Definitely going to be researching this more throughout the year.
Very interesting I was not aware unsupervised pretraining was a distant second to availability of data and Flops. So really, deep learning is essentially the same old MLP of recent peasant like status (90's). Stacks of backpropagating perceptrons with the ancient logistic regression on top - now with more stacking! This makes sense.
Machine learning is really just a form of non-human scripting. After all, every ML system running on a PC is either Turing equivalent or less. An analogy would be something that tries to generate the minimal set of regular expressions (that match non deterministically) which cover given examples. The advantage of an ML model vs a collection of regexes is many interesting problems are vulnerable to calculus (optimize) or counting (probability, integration etc.)
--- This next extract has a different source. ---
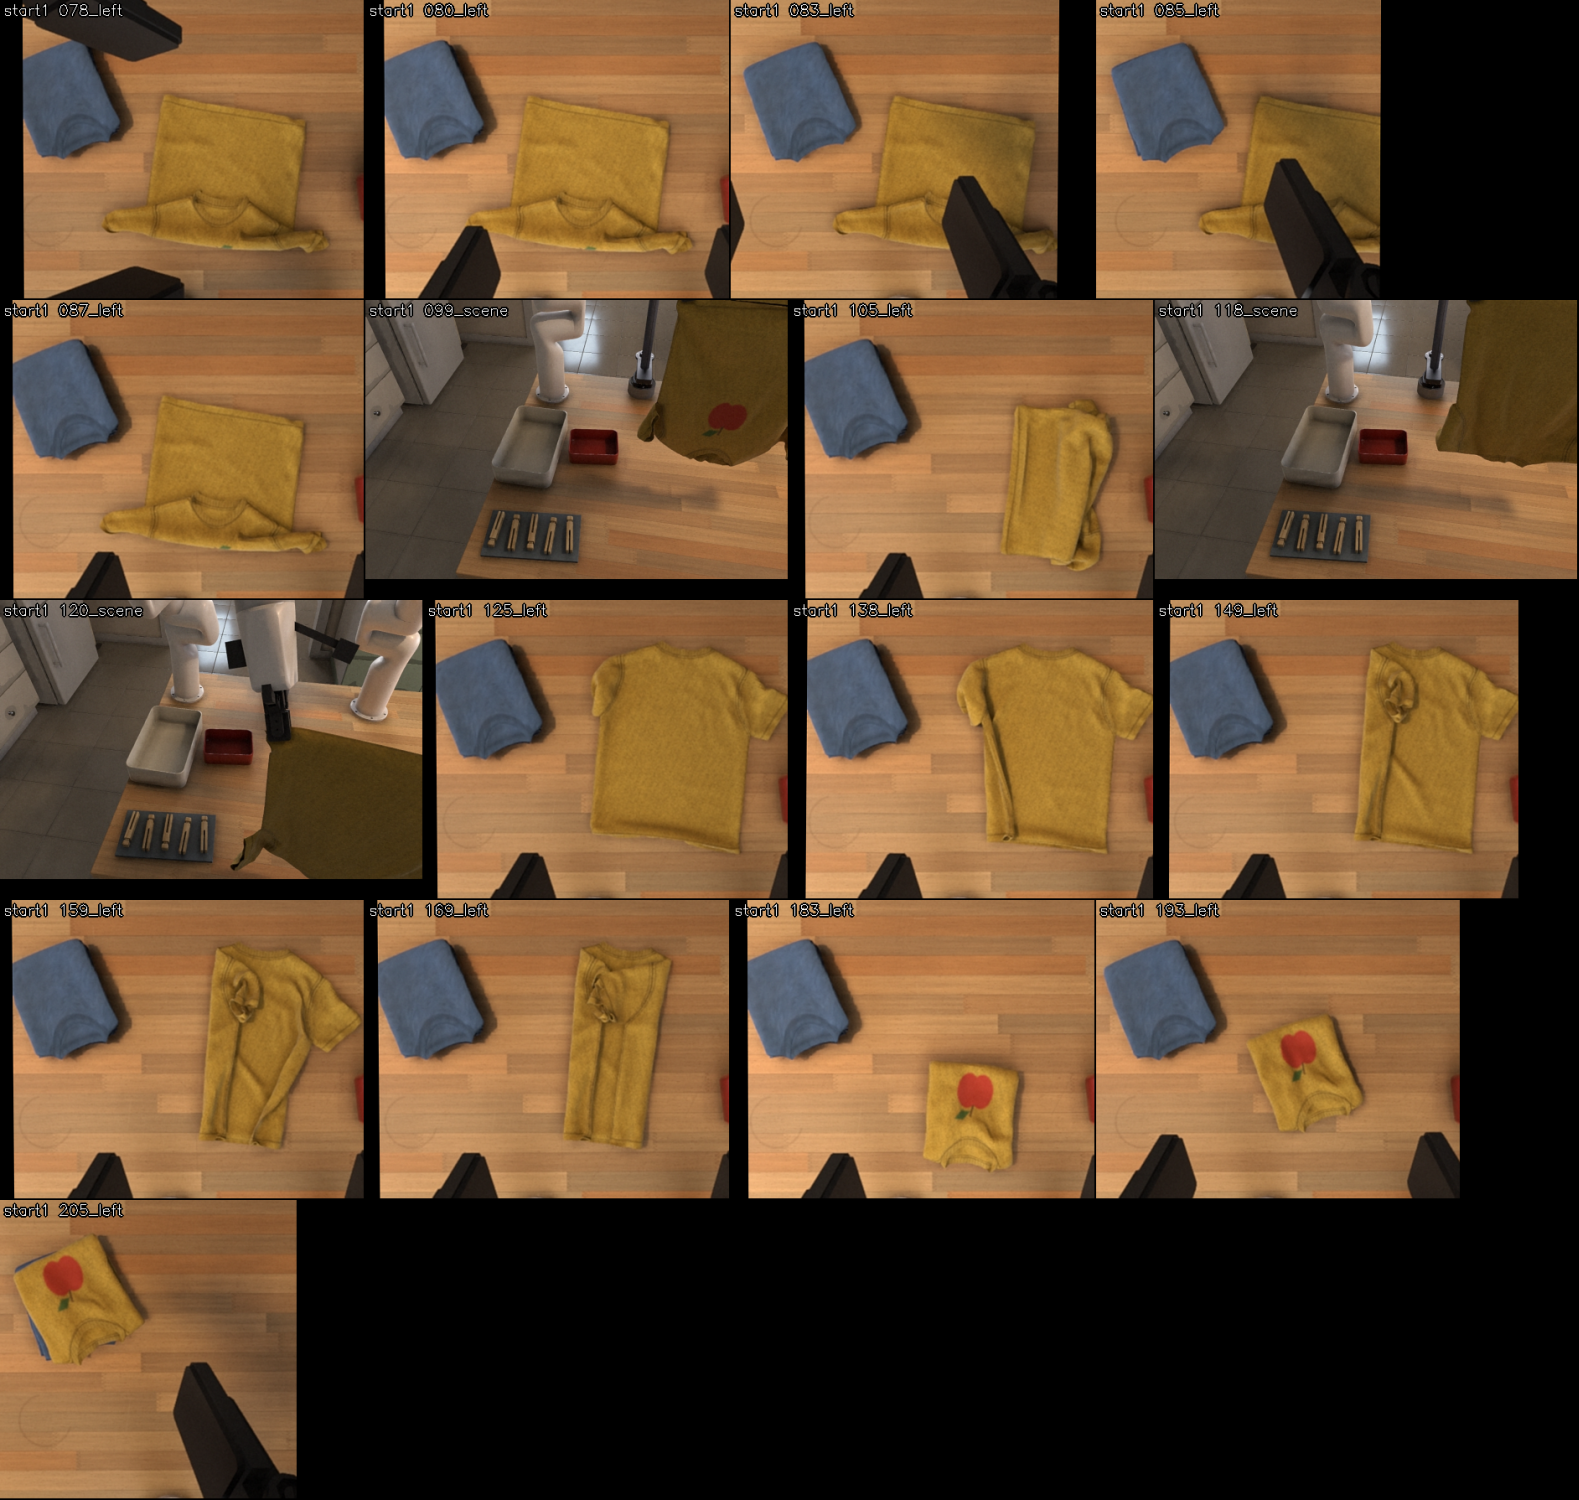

So like good notation, the stacking allows more complicated things to be said more compactly. But more complicated things need more explanation and more thinking to understand.
> And around ~2012, a bunch of researchers have reported you don't even need 2nd-derivative information. You just have to initialize the neural net properly.
This sounds very interesting. How do you property initialize the weights? Do you have a link to a paper about this?
RBMs and auto-encoders use backprop too. They just use it for "fine tuning" (due to running pre-training first) instead of propagating error derivatives from randomly initialized weights.
(Thus concludes the smartest thing I've said all day.)
Google, Twitter, Netflix, Yelp, Pandora and more are speaking on Deep Learning and RecSys this Friday at MLconf in San Francisco. We're trying to get a streaming solution going as well for those who can't make it. http://mlconf.com
That's fine for me, but I'm getting ligatures for every st. I thought it was deliberate (and a little pretentious really) but you're not getting them so hurray webfont or something I suppose.
It appears to be a bug with a combination of the ::selected pseudoelement in conjunction with the font Georgia. My guess is it's a Chrome-on-mac bug (Firefox is fine), not a site coding error.
Disabling either the font or the selection style fixes it. Most likely a text rendering issue. At work we've noticed Chrome getting buggier in relation to that, as well as retaining DOM node properties via redraws.
Linear algebra. Bayesian statistics. MUST know these inside out, upside down.
Vector calculus. Convex optimization.
A boatload of machine learning literature. The ideas coalescing into deep learning are based more than a decade of research.
If you know nothing about math... I can't imagine getting to the point of understanding deep learning (which is a fairly rapidly evolving area) without at least 2-3 years of very hard work.
This class is a reasonable attempt to give a quick intro to one major source for DBNs https://www.coursera.org/course/neuralnets understanding this course is a good benchmark.
This is a really good write up. For people looking for practical experience with these types of methods, I'd also recommend checking out theano and/or pylearn2 (which is built w/ theano).
Very interesting stuff written in a clear way.
I'm actually finishing my master thesis on music genre recognition through machine learning, which is focused more on traditional ensemble learning, but I think that it would be nice to study deep learning in greater detail.
Thanks!
Can anyone recommend a good book on the topic? And maybe other recent neural network research topics; I'm esp. also interested in recurrent networks like LSTM.
For reference, I have a copy of my solutions here: https://github.com/danluu/UFLDL-tutorial. Debugging broken learning algorithms can be tedious in a way that's not particularly educational, so I tried to find a reference I could compare against when I was doing the exercises, and every copy I found had bugs. Hope having this reference helps someone.